By this time, desertion was becoming a problem. The troops had lost confidence in Hood and the miserable weather would have been enough to discourage more motivated troops. Hood instituted a policy of regular roll calls to discourage "straggling", as he called it, demoralizing the men even more by treating them like prisoners. Hood had hoped to rally Tennesseans to the cause, but few were willing to sign up with losers, and so with desertions Hood's army was dwindling, not growing. Hood tried to get work on his defenses going again. He was prodded in this effort by reports received on 13 December from Confederate spies in Nashville that Thomas was massing troops for an attack.
* Thomas had been methodically preparing for such an assault for two weeks. A.J. Smith had arrived with his corps on 30 November, Schofield had led his command into the city the next day, 1 December, and a 6,000 man force commanded by General James Steedman rolled in by rail from Chattanooga the next day. That gave Thomas all the troops he felt he needed, but Wilson's cavalry was in poor condition, many lacking mounts, and Thomas was, not without good reason, intimidated by Bedford Forrest. Thomas wanted to get all 12,000 of his cavalry in fighting shape before taking on the rebels.
Wilson scoured the region for horses, but after years of war finding mounts was a chore. The military governor of Tennessee, Andrew Johnson, had his carriage horses taken from him, and even the horses of a traveling circus were seized, though the trained circus ponies were spared the draft.

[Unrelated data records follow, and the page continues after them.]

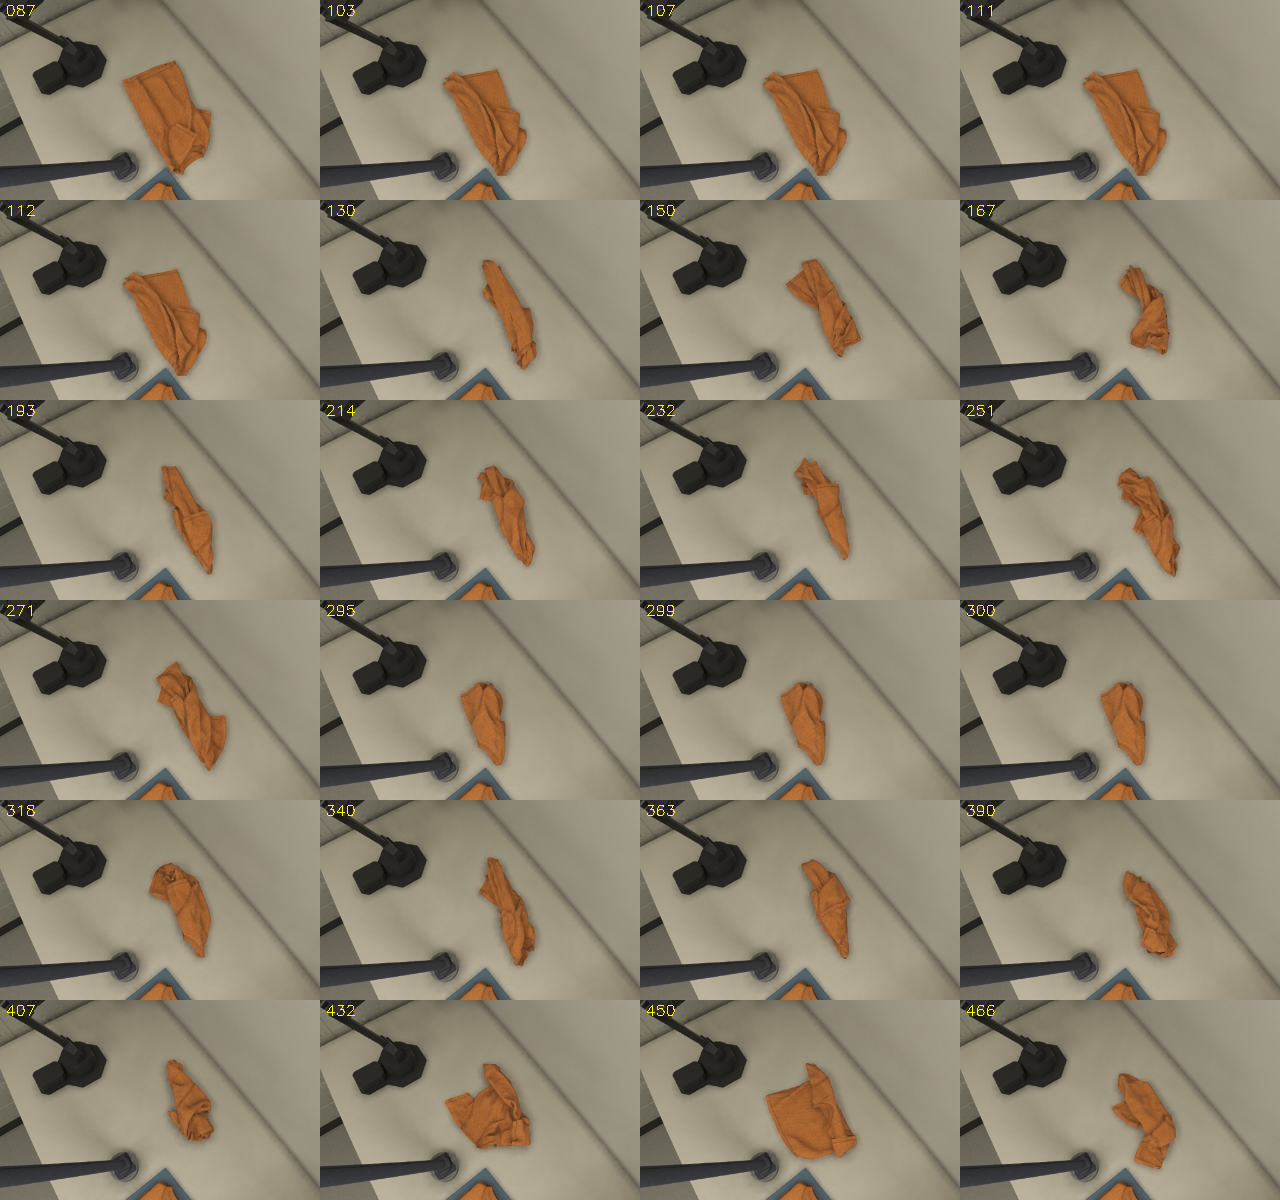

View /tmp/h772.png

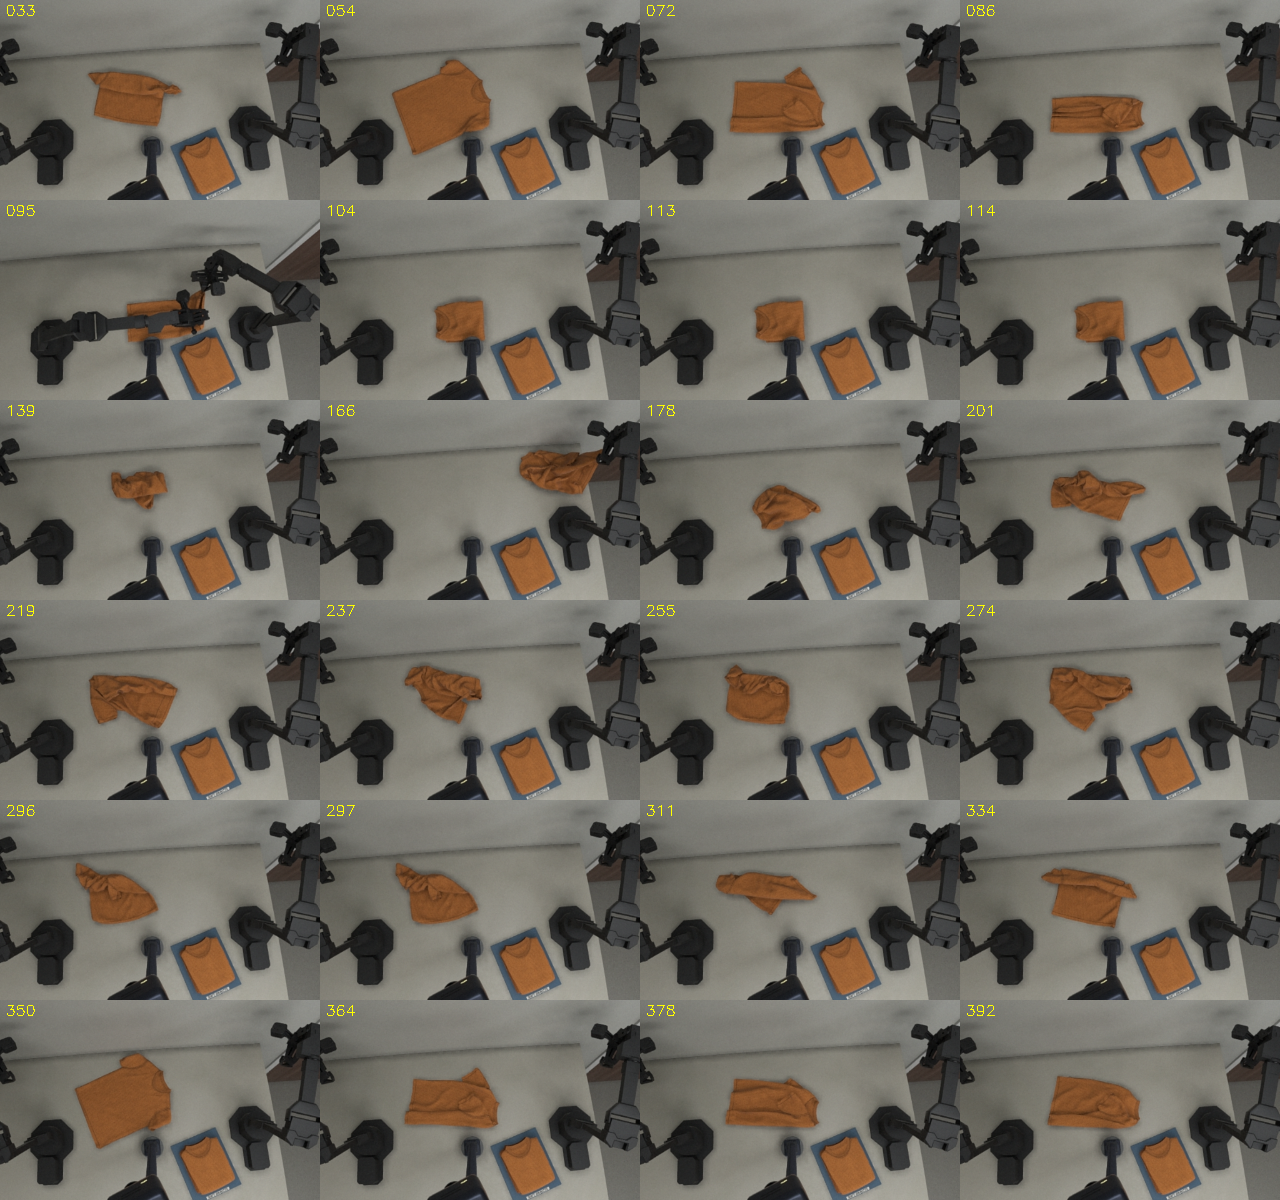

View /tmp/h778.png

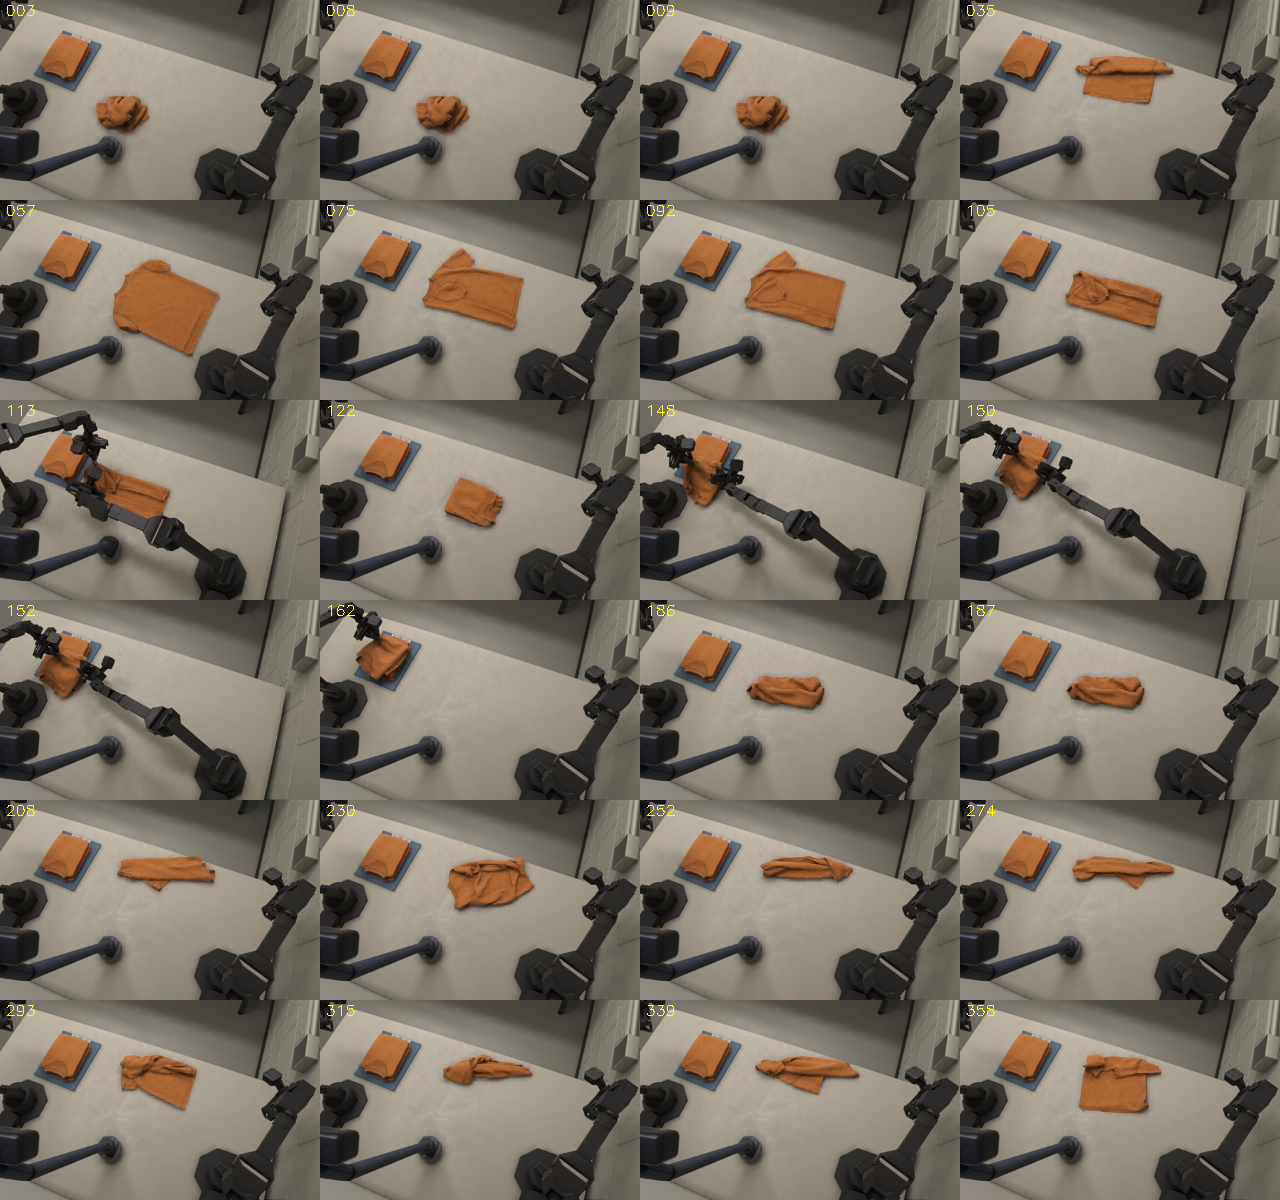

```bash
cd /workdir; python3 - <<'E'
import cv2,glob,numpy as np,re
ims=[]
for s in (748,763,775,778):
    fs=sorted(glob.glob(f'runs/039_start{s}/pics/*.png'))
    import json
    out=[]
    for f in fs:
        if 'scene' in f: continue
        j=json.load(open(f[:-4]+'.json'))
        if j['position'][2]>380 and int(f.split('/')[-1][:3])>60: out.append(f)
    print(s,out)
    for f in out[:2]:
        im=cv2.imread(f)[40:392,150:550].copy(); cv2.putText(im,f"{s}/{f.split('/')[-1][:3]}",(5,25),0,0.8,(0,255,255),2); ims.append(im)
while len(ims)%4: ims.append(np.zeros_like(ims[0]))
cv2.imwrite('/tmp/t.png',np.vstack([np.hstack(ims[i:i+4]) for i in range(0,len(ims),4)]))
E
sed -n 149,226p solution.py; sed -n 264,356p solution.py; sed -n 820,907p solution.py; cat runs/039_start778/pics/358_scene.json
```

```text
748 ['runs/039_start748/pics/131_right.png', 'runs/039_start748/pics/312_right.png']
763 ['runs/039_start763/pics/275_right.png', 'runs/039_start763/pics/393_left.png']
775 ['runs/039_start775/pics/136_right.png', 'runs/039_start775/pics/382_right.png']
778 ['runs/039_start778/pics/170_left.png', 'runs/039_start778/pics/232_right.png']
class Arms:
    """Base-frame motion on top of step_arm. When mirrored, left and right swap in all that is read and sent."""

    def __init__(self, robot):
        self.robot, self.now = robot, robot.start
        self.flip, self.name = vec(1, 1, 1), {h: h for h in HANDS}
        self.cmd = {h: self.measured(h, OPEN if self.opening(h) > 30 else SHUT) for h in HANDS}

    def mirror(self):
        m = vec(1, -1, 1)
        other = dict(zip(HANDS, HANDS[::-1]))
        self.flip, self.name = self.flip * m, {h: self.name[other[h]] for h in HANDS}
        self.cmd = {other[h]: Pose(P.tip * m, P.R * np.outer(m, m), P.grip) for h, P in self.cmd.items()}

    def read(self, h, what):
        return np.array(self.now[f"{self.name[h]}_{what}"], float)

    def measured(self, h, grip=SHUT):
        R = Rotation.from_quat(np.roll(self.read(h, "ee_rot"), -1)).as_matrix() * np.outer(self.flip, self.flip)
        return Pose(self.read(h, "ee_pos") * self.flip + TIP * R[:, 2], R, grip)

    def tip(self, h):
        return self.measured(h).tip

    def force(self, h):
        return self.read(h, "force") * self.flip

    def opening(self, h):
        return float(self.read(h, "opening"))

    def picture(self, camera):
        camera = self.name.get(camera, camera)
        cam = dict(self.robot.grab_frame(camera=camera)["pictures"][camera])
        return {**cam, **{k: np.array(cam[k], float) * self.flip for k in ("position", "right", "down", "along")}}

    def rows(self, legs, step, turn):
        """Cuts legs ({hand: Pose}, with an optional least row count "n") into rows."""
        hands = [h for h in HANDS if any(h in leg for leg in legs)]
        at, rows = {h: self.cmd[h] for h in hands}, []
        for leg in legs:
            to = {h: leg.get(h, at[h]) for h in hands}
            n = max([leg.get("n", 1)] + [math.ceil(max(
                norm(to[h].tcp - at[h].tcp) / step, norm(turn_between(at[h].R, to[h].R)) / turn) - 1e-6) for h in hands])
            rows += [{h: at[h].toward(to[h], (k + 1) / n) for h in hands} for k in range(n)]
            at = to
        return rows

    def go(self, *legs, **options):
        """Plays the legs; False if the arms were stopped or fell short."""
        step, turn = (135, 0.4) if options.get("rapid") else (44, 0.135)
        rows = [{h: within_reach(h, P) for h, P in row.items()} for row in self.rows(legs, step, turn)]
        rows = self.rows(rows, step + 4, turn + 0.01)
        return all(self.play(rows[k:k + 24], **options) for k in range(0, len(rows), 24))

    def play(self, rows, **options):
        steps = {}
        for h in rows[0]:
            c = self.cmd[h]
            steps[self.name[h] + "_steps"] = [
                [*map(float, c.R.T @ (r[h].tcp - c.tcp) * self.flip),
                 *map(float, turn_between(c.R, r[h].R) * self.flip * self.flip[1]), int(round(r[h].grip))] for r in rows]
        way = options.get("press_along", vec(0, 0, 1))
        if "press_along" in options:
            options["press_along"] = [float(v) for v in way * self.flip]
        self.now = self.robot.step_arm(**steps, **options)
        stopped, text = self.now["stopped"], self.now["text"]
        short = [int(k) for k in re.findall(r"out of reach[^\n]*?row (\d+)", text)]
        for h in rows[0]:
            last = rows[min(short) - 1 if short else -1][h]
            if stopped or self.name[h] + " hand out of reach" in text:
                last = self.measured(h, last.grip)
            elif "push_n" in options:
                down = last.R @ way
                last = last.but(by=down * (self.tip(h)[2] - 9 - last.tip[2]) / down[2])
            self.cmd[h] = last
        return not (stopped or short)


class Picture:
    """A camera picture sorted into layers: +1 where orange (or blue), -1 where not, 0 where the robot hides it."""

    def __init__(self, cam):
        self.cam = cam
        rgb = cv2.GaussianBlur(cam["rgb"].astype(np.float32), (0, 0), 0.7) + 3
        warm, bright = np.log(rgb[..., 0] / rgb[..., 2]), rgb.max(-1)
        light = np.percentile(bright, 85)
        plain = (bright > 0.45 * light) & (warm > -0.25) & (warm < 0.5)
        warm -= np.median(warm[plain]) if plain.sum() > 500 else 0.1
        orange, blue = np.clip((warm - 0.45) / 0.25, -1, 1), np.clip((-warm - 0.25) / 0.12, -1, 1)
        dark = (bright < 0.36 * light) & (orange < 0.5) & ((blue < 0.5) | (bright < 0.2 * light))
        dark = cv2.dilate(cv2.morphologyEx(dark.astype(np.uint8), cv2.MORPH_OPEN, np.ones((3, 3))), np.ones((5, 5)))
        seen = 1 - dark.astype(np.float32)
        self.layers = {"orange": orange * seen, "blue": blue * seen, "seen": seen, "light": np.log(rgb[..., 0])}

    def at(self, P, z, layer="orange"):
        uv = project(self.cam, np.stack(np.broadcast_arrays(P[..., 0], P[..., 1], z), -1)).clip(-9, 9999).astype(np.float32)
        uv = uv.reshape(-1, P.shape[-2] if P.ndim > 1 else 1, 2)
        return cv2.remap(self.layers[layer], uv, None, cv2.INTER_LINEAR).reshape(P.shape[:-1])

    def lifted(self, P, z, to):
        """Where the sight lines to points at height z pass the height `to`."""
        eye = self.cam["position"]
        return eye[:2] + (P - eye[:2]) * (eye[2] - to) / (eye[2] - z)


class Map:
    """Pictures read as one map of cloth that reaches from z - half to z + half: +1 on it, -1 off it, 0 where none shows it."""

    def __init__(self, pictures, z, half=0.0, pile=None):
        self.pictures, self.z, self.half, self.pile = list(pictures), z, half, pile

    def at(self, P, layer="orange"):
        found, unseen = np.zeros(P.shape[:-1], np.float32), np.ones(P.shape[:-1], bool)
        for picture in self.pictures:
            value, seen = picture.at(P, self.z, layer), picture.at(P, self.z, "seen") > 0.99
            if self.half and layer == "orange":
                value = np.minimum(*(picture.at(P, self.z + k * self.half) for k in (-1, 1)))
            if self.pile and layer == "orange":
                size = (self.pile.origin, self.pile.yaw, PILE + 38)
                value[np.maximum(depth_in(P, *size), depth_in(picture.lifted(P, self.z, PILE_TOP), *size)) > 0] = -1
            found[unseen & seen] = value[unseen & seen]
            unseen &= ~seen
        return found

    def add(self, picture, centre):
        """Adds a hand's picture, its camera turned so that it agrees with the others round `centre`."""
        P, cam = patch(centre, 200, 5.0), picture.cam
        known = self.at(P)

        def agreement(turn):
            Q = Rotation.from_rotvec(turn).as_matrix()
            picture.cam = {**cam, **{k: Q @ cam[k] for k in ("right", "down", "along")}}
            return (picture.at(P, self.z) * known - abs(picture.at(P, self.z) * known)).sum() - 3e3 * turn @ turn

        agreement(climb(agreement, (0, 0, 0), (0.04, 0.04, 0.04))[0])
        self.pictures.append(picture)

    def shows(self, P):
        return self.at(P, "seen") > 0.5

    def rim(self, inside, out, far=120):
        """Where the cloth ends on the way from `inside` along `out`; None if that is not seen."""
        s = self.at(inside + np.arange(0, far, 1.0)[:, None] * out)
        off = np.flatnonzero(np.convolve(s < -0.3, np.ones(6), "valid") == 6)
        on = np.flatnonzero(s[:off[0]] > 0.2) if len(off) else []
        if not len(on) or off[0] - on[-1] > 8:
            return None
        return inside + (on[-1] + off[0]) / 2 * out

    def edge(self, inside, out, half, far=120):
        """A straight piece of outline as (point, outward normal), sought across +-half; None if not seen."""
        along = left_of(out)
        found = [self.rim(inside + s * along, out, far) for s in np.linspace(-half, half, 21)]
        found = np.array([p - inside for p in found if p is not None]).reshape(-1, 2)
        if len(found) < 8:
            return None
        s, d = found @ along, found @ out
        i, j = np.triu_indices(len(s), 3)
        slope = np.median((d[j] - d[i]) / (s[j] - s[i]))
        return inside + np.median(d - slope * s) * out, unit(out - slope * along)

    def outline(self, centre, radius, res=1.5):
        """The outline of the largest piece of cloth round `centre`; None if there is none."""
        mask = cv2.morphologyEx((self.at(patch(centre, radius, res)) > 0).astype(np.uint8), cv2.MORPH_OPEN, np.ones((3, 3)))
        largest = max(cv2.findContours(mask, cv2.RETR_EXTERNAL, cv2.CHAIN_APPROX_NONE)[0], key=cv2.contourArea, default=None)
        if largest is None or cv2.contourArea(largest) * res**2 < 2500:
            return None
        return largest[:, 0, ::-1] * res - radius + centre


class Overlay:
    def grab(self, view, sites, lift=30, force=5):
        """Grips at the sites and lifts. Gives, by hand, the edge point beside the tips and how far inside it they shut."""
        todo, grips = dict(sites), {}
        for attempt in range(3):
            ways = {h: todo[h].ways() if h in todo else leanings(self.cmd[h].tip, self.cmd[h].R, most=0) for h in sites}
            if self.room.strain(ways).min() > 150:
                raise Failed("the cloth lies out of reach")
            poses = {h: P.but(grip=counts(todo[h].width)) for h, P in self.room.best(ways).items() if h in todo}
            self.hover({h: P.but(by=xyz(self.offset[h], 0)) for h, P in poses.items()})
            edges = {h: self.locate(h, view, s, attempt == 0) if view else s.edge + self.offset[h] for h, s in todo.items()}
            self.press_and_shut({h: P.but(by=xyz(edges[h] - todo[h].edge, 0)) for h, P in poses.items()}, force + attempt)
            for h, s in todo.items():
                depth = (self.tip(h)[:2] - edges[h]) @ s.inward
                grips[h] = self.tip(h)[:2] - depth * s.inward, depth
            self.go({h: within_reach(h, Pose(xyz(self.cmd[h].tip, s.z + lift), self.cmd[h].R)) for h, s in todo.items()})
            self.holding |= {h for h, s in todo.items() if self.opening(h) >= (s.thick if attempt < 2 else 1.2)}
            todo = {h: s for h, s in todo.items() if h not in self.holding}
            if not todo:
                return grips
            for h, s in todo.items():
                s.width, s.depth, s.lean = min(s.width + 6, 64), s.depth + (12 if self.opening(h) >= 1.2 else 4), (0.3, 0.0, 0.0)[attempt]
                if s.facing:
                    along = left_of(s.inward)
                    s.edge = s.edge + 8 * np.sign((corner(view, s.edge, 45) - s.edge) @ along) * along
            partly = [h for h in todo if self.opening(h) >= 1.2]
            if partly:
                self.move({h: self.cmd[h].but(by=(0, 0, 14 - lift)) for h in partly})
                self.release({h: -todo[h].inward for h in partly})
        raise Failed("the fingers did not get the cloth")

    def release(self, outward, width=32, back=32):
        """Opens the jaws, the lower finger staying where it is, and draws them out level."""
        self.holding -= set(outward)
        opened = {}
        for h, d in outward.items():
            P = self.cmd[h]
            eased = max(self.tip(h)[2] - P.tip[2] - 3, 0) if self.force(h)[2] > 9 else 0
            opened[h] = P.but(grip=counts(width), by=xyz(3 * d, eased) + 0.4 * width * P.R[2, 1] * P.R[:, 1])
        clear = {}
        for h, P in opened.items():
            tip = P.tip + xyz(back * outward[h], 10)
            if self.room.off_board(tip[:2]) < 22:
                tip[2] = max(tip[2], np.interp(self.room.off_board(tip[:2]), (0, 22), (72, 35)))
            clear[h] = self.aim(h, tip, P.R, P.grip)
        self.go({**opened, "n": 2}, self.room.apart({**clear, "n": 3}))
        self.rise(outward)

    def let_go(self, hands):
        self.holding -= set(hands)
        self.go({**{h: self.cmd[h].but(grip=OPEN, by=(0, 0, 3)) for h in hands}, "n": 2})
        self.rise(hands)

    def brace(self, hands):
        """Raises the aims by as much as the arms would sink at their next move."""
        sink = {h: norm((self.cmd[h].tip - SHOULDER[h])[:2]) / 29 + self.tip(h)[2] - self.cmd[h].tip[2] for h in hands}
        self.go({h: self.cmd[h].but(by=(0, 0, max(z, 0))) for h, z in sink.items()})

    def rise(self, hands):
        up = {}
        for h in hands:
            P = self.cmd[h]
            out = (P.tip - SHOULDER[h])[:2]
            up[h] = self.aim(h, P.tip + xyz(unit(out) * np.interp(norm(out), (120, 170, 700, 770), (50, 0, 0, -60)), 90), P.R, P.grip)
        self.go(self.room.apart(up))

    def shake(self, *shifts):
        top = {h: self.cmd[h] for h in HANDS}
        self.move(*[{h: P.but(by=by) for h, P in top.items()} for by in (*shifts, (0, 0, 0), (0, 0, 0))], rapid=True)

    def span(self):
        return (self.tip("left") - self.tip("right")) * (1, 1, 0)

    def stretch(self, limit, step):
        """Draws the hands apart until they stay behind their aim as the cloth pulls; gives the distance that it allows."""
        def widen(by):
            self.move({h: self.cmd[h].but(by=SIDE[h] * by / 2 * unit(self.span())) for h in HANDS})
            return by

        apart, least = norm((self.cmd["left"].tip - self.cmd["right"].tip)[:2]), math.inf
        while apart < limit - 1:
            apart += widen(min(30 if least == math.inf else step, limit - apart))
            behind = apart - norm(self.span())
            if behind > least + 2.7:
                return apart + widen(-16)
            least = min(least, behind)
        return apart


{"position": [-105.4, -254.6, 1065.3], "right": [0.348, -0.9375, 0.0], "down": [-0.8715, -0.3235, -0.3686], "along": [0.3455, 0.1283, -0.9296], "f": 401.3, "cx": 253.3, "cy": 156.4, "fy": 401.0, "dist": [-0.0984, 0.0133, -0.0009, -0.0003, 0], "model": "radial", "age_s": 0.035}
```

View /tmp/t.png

While Thomas gathered his forces, Grant came down with an entirely
uncharacteristic case of nerves, brought on in part by Sherman's
disappearance into Georgia and in part by War Secretary Stanton's loud
complaints about Thomas's inaction. Grant nagged Thomas to move, acting
peculiarly like Halleck by sending out an endless stream of impatient
telegrams, leading to an ultimatum on 7 December:
ATTACK HOOD AT ONCE AND AWAIT NO LONGER THE REMOUNT OF YOUR CAVALRY.
Thomas felt he was almost prepared to attack on 8 December, but then the
weather went bad and literally put the attack on ice. Thomas's chief of
staff, Brigadier General William Whipple, thought that Grant had a
suspiciously detailed knowledge of anything bad that might be said about
Thomas. Whipple's conclusion was that somebody was feeding Grant anything
that might injure Thomas via telegraph, and finally managed to get hold of a
message written by Schofield that proved this was the case.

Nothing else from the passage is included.